One More Day

One more day until things begin to change for us. I'm mostly excited, but I'm also scared, nervous and a bunch of other emotions that I can't put into words.

A friend of the husband's was bugging him to talk to the people at the company where he works because they were hiring. The husband wasn't searching for a new job but he agreed to talk. Probably to get his friend to stop bugging him. One talk led to another and that talk led to a trip to meet these people in person. This process lasted a few weeks and to say it wasn't nerve wracking would be a lie. A big one. The husband claimed he wasn't nervous. or at least at first. If things didn't pan out, he would still have a job. A good job that paid the bills, put food on our plates and a roof over our heads. But this new potential job... it was good. And I was a mess over it.

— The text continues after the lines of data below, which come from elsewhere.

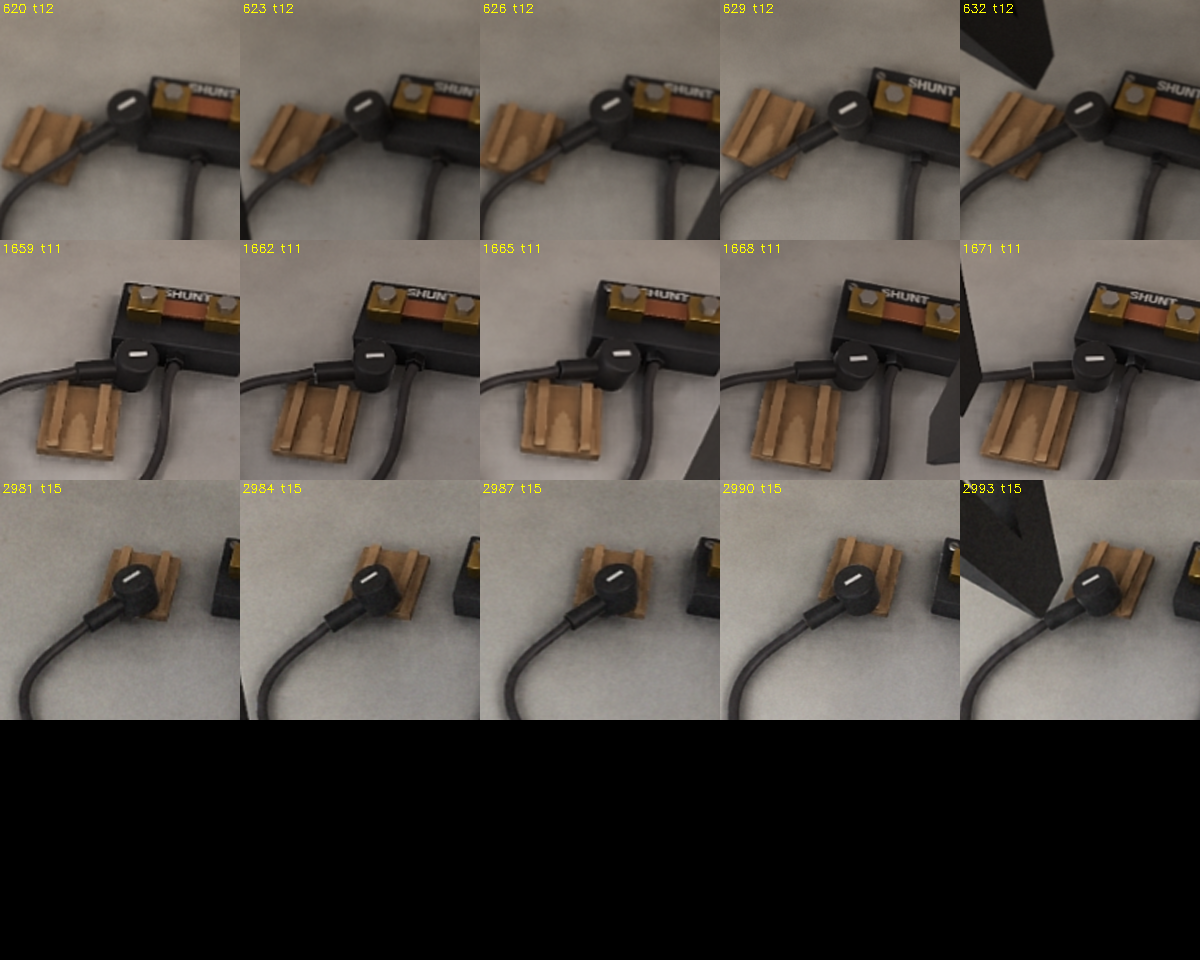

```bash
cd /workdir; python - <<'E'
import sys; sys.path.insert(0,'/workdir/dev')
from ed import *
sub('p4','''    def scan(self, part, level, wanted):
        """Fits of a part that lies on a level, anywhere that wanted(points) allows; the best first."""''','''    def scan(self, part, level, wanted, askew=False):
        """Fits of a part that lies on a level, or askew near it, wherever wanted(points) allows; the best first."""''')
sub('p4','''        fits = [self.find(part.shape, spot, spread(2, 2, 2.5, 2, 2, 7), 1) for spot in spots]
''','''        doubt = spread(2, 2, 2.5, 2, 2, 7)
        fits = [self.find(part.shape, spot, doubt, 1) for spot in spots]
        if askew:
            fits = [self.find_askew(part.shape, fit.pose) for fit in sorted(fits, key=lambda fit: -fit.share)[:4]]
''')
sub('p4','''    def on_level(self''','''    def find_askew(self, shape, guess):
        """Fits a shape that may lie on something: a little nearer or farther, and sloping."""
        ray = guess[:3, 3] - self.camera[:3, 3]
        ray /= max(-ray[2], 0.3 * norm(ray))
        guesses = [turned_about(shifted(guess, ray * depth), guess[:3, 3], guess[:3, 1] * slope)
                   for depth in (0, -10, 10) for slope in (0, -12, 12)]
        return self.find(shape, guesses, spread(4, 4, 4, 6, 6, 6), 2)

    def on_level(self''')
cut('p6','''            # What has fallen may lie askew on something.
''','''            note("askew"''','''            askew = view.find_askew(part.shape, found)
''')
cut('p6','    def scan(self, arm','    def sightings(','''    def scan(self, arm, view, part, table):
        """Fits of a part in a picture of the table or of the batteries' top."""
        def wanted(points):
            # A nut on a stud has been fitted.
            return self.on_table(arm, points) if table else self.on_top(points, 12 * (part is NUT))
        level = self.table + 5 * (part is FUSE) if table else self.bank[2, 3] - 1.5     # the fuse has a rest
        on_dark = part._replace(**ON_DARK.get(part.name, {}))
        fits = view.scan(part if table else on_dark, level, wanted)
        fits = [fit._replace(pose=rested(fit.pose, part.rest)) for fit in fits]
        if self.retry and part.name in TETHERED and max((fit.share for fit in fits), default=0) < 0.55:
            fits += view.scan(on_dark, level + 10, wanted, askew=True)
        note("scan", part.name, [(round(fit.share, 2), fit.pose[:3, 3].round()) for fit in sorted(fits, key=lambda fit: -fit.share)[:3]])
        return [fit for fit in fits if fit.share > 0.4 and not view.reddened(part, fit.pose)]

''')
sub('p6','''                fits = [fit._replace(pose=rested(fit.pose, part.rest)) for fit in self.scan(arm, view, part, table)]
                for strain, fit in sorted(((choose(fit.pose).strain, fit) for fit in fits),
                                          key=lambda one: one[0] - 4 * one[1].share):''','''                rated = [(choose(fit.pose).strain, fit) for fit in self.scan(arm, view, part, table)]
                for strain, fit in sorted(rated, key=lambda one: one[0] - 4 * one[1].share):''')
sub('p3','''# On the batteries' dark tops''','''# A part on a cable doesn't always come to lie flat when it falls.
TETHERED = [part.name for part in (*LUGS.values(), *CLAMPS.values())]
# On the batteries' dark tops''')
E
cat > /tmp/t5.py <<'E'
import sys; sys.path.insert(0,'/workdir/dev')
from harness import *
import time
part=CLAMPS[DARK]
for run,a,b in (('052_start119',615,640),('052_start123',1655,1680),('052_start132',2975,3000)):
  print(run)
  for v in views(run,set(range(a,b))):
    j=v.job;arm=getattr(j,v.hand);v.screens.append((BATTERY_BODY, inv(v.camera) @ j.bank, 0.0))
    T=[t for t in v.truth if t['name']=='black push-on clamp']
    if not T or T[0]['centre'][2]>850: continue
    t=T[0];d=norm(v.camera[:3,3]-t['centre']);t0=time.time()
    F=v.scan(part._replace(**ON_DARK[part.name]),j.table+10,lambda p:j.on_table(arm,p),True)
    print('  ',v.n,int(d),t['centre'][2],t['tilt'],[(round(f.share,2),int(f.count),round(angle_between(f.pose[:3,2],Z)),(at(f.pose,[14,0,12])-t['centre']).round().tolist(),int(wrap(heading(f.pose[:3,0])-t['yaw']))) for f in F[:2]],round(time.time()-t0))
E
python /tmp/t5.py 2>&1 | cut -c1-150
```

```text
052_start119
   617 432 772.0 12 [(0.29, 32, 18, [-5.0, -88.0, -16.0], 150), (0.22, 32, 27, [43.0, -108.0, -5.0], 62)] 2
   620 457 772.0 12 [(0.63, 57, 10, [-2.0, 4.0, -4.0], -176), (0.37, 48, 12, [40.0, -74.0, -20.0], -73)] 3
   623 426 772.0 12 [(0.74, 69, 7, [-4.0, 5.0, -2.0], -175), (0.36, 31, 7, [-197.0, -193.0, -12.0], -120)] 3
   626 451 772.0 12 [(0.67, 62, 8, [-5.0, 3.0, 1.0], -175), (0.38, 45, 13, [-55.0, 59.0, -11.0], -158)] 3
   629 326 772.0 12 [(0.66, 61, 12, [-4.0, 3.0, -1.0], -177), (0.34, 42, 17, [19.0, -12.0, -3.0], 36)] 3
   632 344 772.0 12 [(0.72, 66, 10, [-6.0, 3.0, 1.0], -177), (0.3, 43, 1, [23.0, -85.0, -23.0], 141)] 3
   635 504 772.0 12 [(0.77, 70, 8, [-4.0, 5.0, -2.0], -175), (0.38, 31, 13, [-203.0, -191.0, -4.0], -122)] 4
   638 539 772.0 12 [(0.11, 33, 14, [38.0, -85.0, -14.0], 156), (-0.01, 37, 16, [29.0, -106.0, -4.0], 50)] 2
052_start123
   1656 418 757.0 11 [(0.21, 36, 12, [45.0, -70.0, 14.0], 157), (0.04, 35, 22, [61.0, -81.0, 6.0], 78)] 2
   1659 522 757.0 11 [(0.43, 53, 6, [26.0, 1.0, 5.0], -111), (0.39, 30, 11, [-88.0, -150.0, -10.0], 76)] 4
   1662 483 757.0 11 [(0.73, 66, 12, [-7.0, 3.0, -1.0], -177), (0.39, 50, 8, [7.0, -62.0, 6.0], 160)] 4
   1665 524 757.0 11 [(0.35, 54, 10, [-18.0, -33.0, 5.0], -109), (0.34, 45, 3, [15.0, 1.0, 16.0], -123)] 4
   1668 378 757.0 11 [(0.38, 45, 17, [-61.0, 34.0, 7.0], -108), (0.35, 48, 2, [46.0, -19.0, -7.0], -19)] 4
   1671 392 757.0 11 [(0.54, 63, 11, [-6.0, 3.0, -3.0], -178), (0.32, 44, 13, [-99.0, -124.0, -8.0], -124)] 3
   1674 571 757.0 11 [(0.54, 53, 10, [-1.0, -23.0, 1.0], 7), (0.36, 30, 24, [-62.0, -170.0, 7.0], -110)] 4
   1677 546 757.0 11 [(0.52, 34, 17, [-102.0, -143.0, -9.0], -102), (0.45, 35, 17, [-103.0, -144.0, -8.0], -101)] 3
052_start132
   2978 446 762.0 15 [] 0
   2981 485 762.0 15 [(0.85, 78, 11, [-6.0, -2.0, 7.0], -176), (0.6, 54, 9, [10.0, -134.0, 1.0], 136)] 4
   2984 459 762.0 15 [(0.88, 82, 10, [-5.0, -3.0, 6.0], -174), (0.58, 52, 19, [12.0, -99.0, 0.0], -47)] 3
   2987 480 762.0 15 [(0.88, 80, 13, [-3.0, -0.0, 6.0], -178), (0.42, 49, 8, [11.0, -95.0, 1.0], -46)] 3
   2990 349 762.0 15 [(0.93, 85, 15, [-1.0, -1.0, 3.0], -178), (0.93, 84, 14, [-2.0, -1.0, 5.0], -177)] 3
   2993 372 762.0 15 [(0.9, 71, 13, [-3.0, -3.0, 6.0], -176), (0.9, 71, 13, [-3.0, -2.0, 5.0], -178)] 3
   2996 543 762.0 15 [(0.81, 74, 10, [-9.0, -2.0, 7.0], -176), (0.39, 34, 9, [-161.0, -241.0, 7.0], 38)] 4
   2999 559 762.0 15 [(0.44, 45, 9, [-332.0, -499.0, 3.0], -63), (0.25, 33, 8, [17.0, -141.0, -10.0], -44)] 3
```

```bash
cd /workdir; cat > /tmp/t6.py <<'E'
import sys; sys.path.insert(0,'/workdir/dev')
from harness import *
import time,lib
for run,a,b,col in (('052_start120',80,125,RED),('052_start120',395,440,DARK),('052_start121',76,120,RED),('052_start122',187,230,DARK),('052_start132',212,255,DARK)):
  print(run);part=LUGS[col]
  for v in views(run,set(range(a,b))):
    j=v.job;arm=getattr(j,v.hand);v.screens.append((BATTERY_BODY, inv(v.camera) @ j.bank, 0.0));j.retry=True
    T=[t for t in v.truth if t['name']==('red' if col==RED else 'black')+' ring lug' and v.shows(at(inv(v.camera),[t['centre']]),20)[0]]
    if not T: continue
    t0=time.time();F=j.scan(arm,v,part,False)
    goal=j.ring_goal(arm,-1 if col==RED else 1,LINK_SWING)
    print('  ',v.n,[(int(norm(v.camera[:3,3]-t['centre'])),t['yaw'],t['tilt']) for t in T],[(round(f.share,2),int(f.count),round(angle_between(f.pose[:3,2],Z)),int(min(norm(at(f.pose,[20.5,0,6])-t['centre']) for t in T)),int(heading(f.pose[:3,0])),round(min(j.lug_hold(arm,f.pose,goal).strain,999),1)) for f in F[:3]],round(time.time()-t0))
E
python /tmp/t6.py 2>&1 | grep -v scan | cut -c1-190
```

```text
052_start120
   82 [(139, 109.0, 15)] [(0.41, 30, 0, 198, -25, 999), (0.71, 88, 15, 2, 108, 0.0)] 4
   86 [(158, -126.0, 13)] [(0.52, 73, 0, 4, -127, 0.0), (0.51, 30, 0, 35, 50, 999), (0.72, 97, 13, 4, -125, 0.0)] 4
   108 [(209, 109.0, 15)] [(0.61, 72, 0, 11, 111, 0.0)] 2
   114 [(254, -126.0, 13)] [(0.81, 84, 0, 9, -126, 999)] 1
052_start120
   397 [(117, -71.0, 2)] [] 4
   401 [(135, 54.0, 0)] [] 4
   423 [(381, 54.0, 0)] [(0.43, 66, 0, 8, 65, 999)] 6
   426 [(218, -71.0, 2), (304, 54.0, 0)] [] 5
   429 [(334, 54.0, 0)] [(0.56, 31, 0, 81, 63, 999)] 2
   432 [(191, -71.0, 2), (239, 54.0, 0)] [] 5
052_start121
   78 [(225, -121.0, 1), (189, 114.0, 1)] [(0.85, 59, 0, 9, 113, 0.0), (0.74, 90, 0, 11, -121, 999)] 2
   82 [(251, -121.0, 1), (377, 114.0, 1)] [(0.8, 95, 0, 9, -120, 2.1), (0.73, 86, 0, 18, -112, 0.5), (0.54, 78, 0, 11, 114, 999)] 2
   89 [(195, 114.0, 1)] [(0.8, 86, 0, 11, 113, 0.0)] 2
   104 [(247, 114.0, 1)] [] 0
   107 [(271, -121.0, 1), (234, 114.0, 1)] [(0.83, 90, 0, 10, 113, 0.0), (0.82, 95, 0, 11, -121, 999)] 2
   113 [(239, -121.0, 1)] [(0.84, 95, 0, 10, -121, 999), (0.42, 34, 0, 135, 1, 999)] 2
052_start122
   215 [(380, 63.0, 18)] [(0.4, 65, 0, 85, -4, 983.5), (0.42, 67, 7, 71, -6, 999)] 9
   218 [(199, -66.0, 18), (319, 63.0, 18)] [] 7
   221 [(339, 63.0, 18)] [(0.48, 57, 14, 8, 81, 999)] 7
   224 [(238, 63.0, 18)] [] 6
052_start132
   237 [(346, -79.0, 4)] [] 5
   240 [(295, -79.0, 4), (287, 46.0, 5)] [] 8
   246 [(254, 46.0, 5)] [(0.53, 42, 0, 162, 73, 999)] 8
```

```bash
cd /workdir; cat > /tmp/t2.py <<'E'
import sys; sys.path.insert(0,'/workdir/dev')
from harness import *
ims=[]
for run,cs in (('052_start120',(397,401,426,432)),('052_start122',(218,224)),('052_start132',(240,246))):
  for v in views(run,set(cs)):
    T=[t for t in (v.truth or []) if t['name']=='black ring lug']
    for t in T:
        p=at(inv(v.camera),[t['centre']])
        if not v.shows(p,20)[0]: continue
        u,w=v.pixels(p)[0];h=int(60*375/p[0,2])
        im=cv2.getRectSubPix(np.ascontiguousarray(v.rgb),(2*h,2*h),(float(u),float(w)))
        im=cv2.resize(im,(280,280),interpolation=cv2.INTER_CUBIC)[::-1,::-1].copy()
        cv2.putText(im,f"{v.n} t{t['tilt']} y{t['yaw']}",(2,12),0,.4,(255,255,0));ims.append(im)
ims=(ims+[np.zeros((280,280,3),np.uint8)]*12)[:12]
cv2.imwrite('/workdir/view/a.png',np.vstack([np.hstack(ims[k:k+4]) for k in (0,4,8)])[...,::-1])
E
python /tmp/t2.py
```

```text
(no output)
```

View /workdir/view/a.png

I couldn't sleep. I couldn't sit still. I know my husband is smart and I know he is very good at what he does. But what if. I hate what if's. I didn't want to doubt him. And I really didn't. But what if.

And it turns out my what if's didn't matter. I'm so proud to say that I have one more day of driving him to and from work and I couldn't be happier. I am so excited to see where this next chapter takes us. And him!

But the selfish part of me is so very thankful for that one more day and no more. Having to take him to work means more time in the car for me and less time to do the things that I need to get done. I always feel rushed. I hate feeling rushed. But after our drive today, I'm honestly scared to get back in the car and be on the highway.

I was in the car with the Dude and we were almost to our exit off the highway and a few minutes away from the husband's office. Suddenly all three lanes of traffic stopped. When traffic in the right lane slows or stops, it's usually because someone is driving entirely too slow for the highway or lots of people are lined up waiting to get off at the next exit. But all three lanes? Something bad happens to cause that and today was no different.

Driving on the highway everyday, you see things. Bad things. Probably more than most drivers because more bad things tend to happen on a highway compared to a residential street. And today? It was bad. very bad. I didn't see what happened. From what I'm reading in the news, I'm very thankful I only saw the aftermath. But I wish I didn't see anything at all. I've never seen CPR being done on someone in a true emergency. I've also never seen a dead person outside of a funeral home. I quietly cried as I drove by to get to my exit. the last I wanted to was explain what I just saw to my 9 year old. Childhood innocence only lasts a short while and he didn't need to know what we had just passed. My heart goes out to the deceased's family. I know bad things will continue to happen, but I'm so very thankful for one more day. One more day on a road where these things happen. One more day before one chapter closes and another exciting one begins. One more day at life.



Until next time...

Let Them Be Safe

I'm not really sure when it came to be a thing but apparently bomb threats are a thing.

It breaks my heart when I watch the news and hear about office buildings, schools, even neighborhoods that are on lock down because someone threatened to detonate a bomb. I'm sure it makes me sound older than I am, but when I was growing up, if you had a problem with someone, you met outside in the parking lot at the end of the day and released your frustrations with words and fists. Now, children are scared when they see a threat written on a bathroom wall in a building where they're supposed to be safe. All the kid wanted to do was pee!

I'm not naive, but I also don't live in fear. We've talked to our kids about bad people in the world and things they can do to keep themselves safe. I want them to live their lives, but also be aware of what is going on around them. We talk about how to stay safe when they want to walk to or from school. We've also had conversations about what others can do to keep them safe after hearing about tragedies such as Sandy Hook. New security policies were put into place at the schools here. Teachers and staff were trained. Book bags are to be kept in lockers.

All that being said, having these conversations and actually dealing with a potential issue are two totally different things.

My daughter recently came home with a letter from her middle school. A serious threat had been discovered written on a bathroom wall. The letter detailed what was found, what was done by the police and was would be done in the coming days to ensure the safety of the students and staff. I'm confident everyone is doing what needs done and my daughter will be safe, but it scares the hell out of me that this is happening in our neighborhood and in our schools. These threats can happen anywhere and, unfortunately, they do. I'm lucky if I can properly hard boil an egg so it blows my mind to think that a middle schooler knows how to make a bomb. I'd like to think they can't, but again, I'm not naive. The internet can be used for good and evil.

I know I can't put my children in a bubble to shield them from the evils of the world. What I can do is give them the tools to go out there and live and be safe. I just don't understand how it has come to this - sending our children out into a world riddled with evil. Sometimes all the security and training can't help as much as you'd hope.